The Olympic Dam IOCG-U-Ag deposit, South Australia, the world’s largest known uranium (U) resource, contains three main U-minerals: uraninite, coffinite, and brannerite. Four main classes of uraninite have been identified. Uraninite occurring as single grains is characterized by high-Pb and ΣREE+Y (ΣREY) but based on textures can be classified into three of these classes, typically present in the same sample. Primary uraninite (Class 1) is smallest (10–50 mm), displays a cubic-euhedral habit, and both oscillatory and sectorial zoning. “Zoned” uraninite (Class 2) is coarser, sub-euhedral, and combines different styles of zonation in the same grain. “Cobweb” uraninite (Class 3) is coarser still, up to several hundred micrometers, has variable hexagonal-octagonal morphologies, varying degrees of rounding, and features rhythmic intergrowths with sulfide minerals. In contrast, the highest-grade U in the deposit is found as micrometer-sized grains to aphanitic varieties of uraninite that form larger aggregates (up to millimeter) and vein-fillings (massive, Class 4) and have lower Pb and ΣREY, but higher Ca.

Nanoscale characterization of primary and cobweb uraninite shows these have defect-free fluorite structure. Both contain lattice-bound Pb+ΣREY, which for primary uraninite is concentrated within zones, and for cobweb uraninite is within high-Pb+ΣREY domains. Micro-fractured low-Pb+ΣREY domains, sometimes with different crystal orientation to the high-Pb+ΣREY domains in the same cobweb grain, contain nanoscale inclusions of galena, Cu-Fe-sulfides, and REY-minerals. The observed Pb zonation and presence of inclusions indicates solid-state trace-element mobility during the healing of radiogenic damage, and subsequent inclusion-nucleation + recrystallization during fS2-driven percolation of Cu-bearing fluid.

Tetravalent, lattice-bound radiogenic Pb is proposed based on analogous evidence for U-bearing zircon. Calculating the crystal chemical formula to UO2 stoichiometry, the sum of cations (M*) is ~1 for most classes, but the presence of mono-, di-, and trivalent elements (ΣREY, Ca, etc.) drive stoichiometry toward hypostoichiometric M*O2–x. In the absence of measured O and constraints of hypostoichiometric fluorite-structure, charge-balance calculations showing O deficit in the range 0.15–0.36 apfu is compensated by assumption of mixed U oxidation states. Crystal structural formulas show up to 0.20 apfu Pb and 0.25 apfu ΣREY in Classes 1–3, while for Class 4, these are an order of magnitude less. Low-Pb and ΣREY subcategories of Classes 2 and 3 are similar to massive uraninite with ~0.2 apfu Ca. Other elements (Si, Na, Mn, As, Nb, etc.), show two distinct geochemical trends: (1) across Classes 1–3; and (2) Class 4, whereby low-Pb+ΣREY sub-populations of Classes 2 and 3 are part of trend 2 for certain elements. Plots of alteration factor (CaO+SiO2+Fe2O3) vs. Pb/U suggest two uraninite generations: early (high-Pb+ΣREY, Classes 1–3); and late (massive, Class 4). There is evidence of Pb loss from diffusion, leaching and/or recrystallization for Classes 2–3 (low-Pb+ΣREY domains).
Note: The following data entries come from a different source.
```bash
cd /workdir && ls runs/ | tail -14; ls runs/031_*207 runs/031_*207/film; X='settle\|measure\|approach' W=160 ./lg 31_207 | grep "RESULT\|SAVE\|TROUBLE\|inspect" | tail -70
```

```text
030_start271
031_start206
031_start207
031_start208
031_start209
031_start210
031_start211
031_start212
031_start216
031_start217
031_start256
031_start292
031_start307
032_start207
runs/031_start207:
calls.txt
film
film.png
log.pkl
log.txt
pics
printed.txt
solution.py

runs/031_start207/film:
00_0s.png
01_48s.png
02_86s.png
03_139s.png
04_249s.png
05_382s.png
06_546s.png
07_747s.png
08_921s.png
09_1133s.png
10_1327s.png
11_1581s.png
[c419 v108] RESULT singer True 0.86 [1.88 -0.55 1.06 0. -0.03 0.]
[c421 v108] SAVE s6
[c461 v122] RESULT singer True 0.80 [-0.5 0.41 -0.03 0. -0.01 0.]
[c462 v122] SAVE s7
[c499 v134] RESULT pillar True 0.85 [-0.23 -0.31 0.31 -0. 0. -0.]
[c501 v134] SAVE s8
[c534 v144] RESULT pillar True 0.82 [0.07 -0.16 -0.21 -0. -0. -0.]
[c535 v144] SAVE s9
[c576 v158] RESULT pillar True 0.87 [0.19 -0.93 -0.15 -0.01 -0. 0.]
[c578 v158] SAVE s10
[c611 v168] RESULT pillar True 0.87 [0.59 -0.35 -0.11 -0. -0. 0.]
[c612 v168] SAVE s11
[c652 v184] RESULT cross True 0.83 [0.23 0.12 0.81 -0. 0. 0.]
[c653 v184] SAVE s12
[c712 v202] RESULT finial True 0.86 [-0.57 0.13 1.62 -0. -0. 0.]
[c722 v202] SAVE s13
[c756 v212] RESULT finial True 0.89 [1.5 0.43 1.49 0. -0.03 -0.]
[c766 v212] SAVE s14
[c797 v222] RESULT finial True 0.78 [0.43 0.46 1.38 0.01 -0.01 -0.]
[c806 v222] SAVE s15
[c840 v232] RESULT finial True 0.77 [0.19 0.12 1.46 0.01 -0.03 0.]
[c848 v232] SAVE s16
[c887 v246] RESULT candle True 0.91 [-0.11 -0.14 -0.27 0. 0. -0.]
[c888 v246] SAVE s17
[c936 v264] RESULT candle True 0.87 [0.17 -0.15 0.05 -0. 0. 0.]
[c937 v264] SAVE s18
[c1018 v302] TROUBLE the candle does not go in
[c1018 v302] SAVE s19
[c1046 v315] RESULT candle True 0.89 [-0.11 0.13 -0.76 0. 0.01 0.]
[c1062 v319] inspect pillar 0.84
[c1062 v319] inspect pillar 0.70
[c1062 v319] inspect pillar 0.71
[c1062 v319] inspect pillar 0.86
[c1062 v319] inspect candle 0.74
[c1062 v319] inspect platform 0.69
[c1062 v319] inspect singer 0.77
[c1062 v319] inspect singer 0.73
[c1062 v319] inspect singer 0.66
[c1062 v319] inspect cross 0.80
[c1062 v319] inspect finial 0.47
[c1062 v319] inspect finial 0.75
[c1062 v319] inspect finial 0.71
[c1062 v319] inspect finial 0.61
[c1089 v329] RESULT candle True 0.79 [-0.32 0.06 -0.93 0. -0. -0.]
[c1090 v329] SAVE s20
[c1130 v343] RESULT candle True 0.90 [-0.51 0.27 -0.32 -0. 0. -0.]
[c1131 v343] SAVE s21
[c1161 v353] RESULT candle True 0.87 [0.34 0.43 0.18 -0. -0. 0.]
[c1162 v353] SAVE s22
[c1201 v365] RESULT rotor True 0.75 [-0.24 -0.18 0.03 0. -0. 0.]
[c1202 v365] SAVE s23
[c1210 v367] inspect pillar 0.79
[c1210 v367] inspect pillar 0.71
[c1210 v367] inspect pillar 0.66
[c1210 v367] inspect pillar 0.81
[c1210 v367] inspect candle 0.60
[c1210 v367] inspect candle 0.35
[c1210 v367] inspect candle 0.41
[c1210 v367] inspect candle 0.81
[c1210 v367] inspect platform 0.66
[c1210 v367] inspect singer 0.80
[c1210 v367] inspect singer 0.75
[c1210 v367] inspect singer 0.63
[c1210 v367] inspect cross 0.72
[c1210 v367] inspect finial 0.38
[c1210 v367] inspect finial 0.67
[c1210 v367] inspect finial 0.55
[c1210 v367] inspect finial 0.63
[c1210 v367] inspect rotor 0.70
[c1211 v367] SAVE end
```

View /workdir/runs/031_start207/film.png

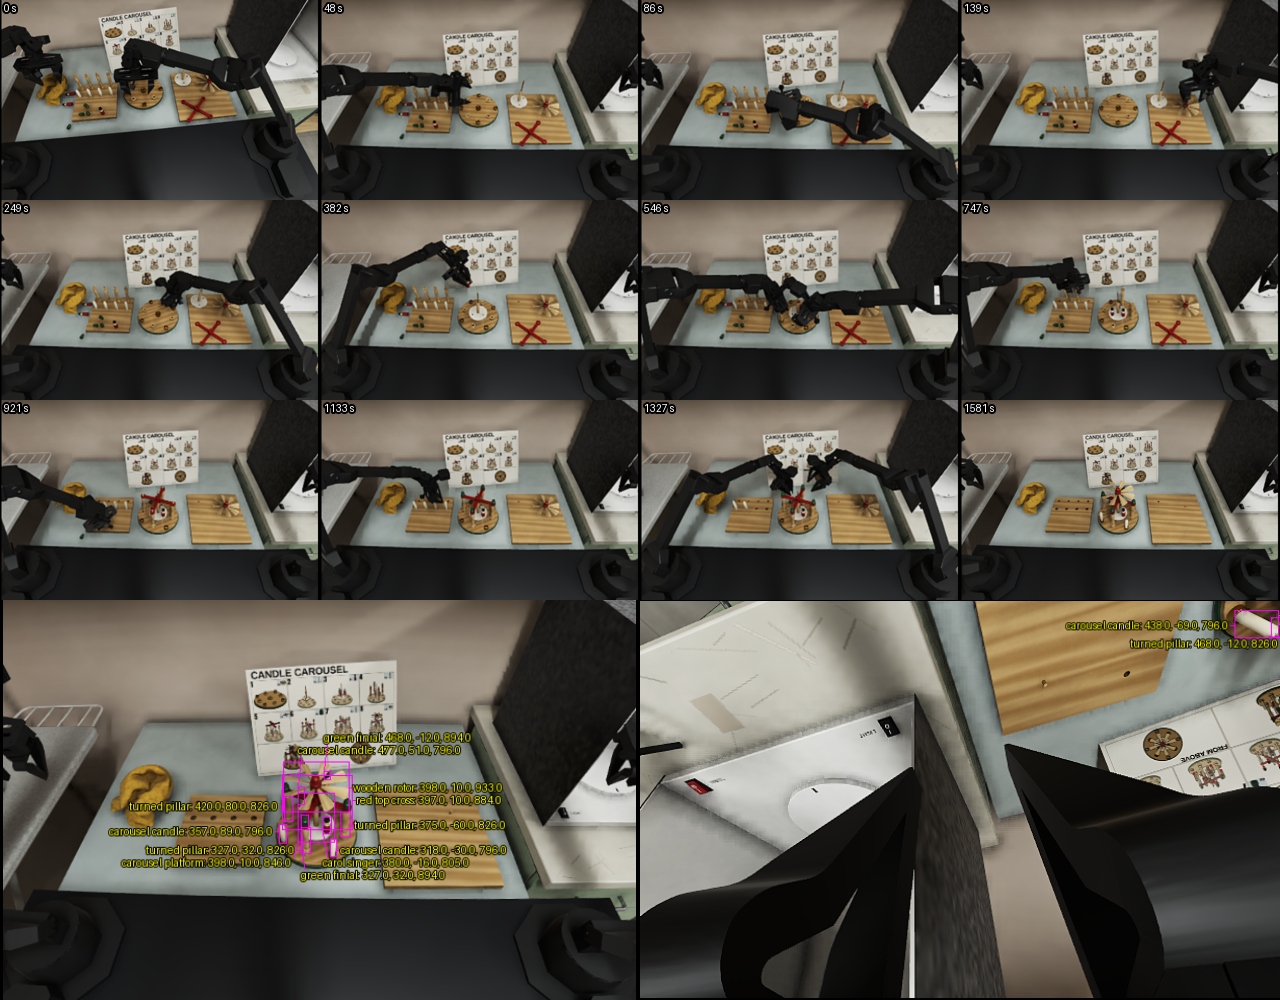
Micro-analytical data and petrographic observations reported here, including nanoscale characterization of individual uraninite grains, support the hypothesis for at least two main uraninite mineralizing events at Olympic Dam and multiple stages of U dissolution and reprecipitation. Early crystalline uraninite is only sparsely preserved, with the majority of uraninite represented by the massive-aphanitic products of post-1590 Ma dissolution, reprecipitation, and possibly addition of uranium into the system. Coupled dissolution-reprecipitation reactions are suggested for early uraninite evolution across Classes 1 to 3. The calculated oxidation state [U6+/(U4++U6+)] of the “early” and “late” populations point to different conditions at the time of formation (charge compensation for ΣREY-rich early fluids) rather than auto-oxidation of uraninite. Late uraninites may have formed hydrothermally at lower temperatures (T < 250 °C).

Key words: Uranium; uraninite; Olympic Dam; IOCG deposits

Special collection papers can be found online at http://www.minsocam.org/MSA/AmMin/special-collections.html.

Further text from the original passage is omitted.